Текущая страница: 26 (всего у книги 33 страниц)

Глава 8

– Можно укрепиться. У нас есть оружие, надо будет – соберем войско, – пылко убеждал Белин, расхаживая по комнате. Майлдун с жаром поддержал родственника.

– Слушай его, отец. Мы в силах обороняться. И потом здесь, на юге, дела не так плохи, как там, на севере. Может, они сюда и не дойдут. Совершенно ни к чему отдавать землю этим… этим кимрским варварам.

Аваллах приподнялся на носилках и устало замотал головой.

– Вы все еще не поняли. Я отдаю землю, чтобы сделать им доброе, а не из страха, и ничего не жду взамен.

– Ты ждал, что они будут нас защищать.

– Ждал, – согласился Аваллах, – и это было ошибкой.

– Этот певец тебя охмурил.

Слова Майлдуна заставили Аваллаха вскочить.

– Мы поговорили, и он меня убедил, – воскликнул он, цепляясь за шест балдахина, чтобы устоять. – Что бы вы ни думали об этих людях, они умный и честный народ.

– Они немногим лучше окрестных скотокрадов и разбойников, – фыркнул Белин.

– Верь мне, отец, их честь – кинжал в горло или копье в спину. – Майлдун скрестил руки на груди, на лице его застыла дерзкая усмешка.

– Мы сможем выжить… – В голосе Аваллаха слышались раскаты далекого грома, – …лишь если научимся жить с ними в мире.

– Твое решение бесповоротно?

– Да.

– Тогда к чему спорить?

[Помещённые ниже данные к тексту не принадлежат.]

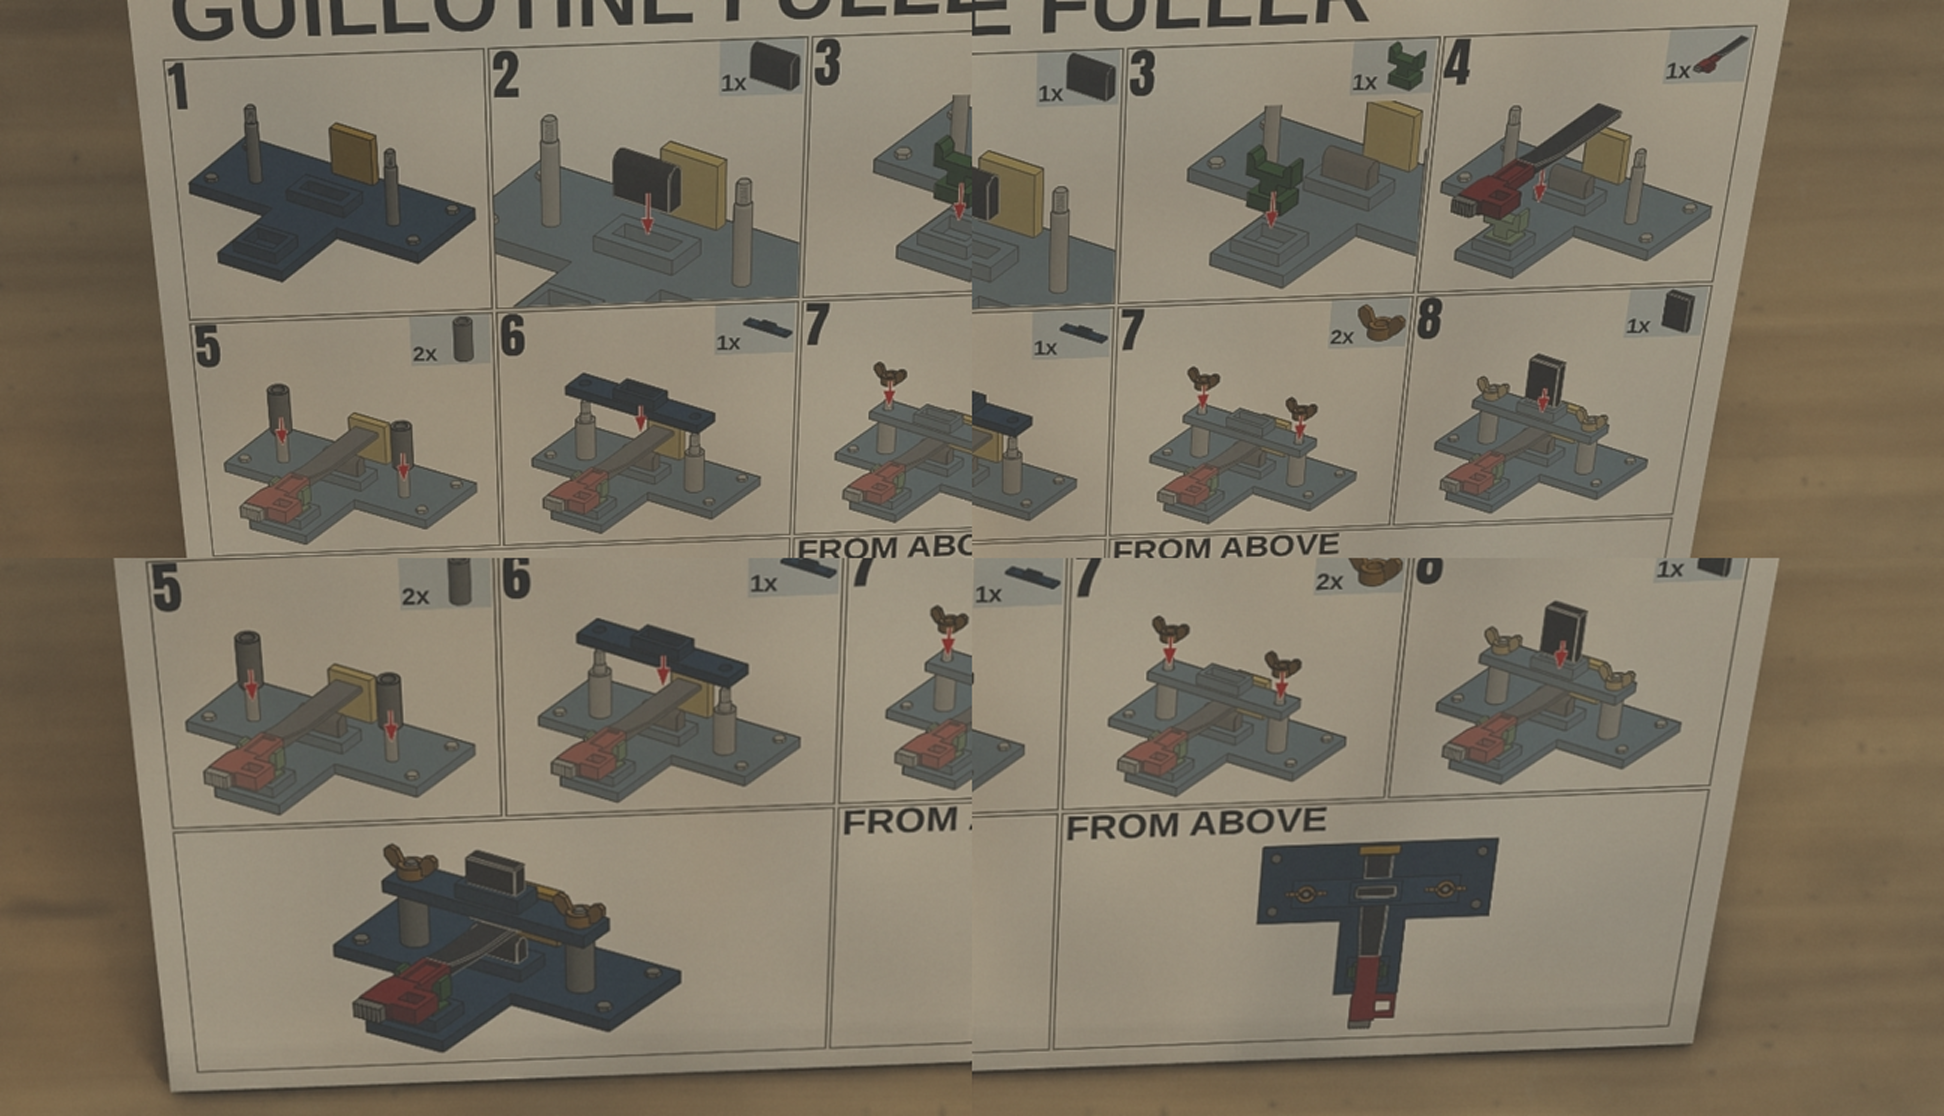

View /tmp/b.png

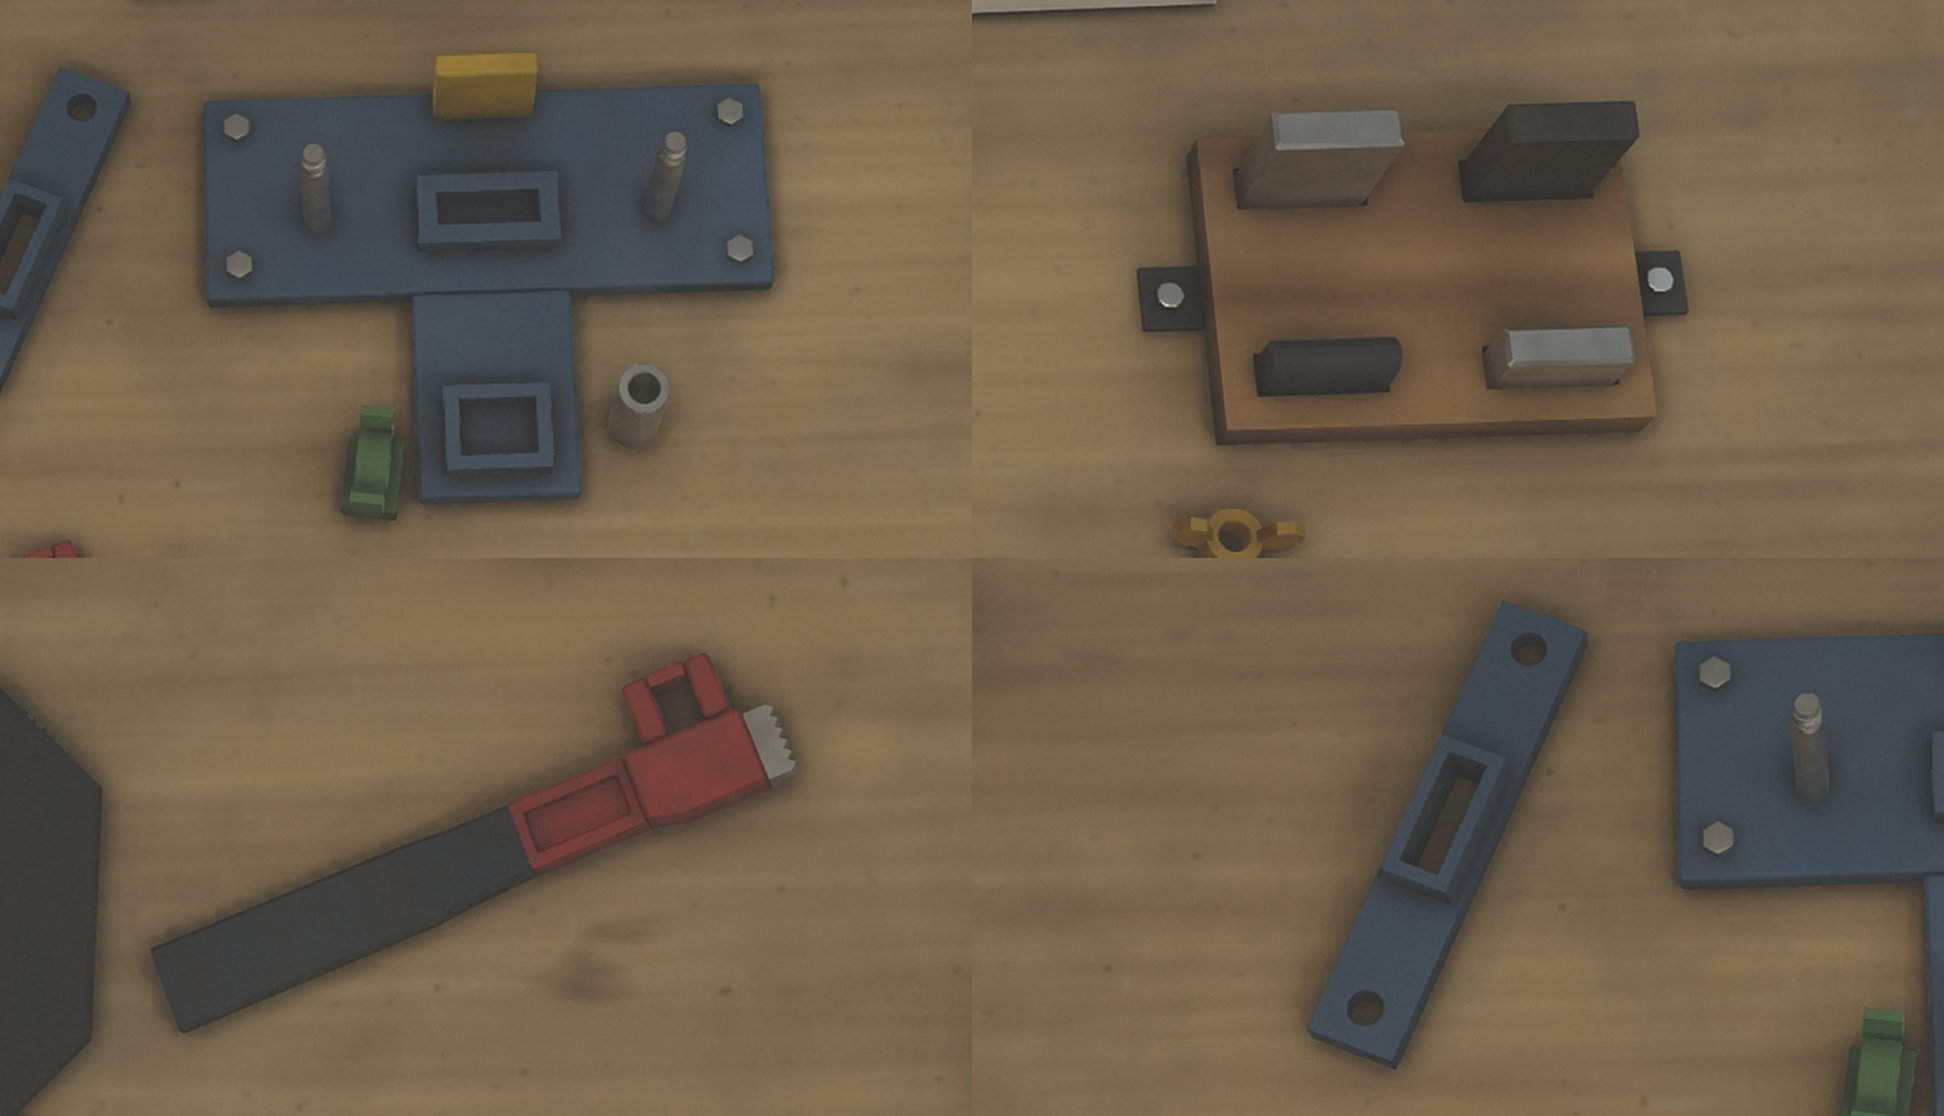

Раздавай земли кому угодно. Да хоть подари все своему бормочущему святоше! Однако, клянусь Кибелой, я не буду в этом участвовать! От меня они не получат и камешка!

– Белин, – мягко попросил Аваллах, – говори уважительно о священнике. Он святой человек, а я теперь служу истинному Богу.

– Что мы услышим дальше? – вскричал Майлдун, словно не веря своим ушам.

– Это по крайней мере кое-что объясняет, – насмешливо промолвил Белин. – Все твои разговоры про дары, доброту, мир. Одного не понимаю – почему ты считаешь, что это как-то окупится.

– Доброта сама себя окупает. Впрочем, я и не прошу вас меня понять.

– Ну и делай, как считаешь нужным. Зачем с нами советоваться?

– Я хочу, чтобы между нами было согласие, – просто отвечал король-рыболов.

– Не будет этого, – отрезал Белин, – покуда ты стоишь на своем. – Он протянул руку Майлдуну, который с перекошенным лицом смотрел на отца. – Идем, Майлдун, нам нечего здесь больше делать. Все уже сказано. – Они двинулись к выходу.

В этом миг из-за занавеса выступила Харита. С ней был Талиесин. Аваллах с первого взгляда увидел, что одежда на ней порвана и в грязи.

– Что случилось, Харита?

– Пустяки, – отвечала она. От ее внимания не ускользнули сердитые лица брата и дяди. – Я каталась верхом, и на меня напали.

– Видишь! – взревел Майлдун. – И ты по-прежнему хочешь отдать им землю? Лучше уж протяни руку ехидне, отец, ты получишь больше благодарности.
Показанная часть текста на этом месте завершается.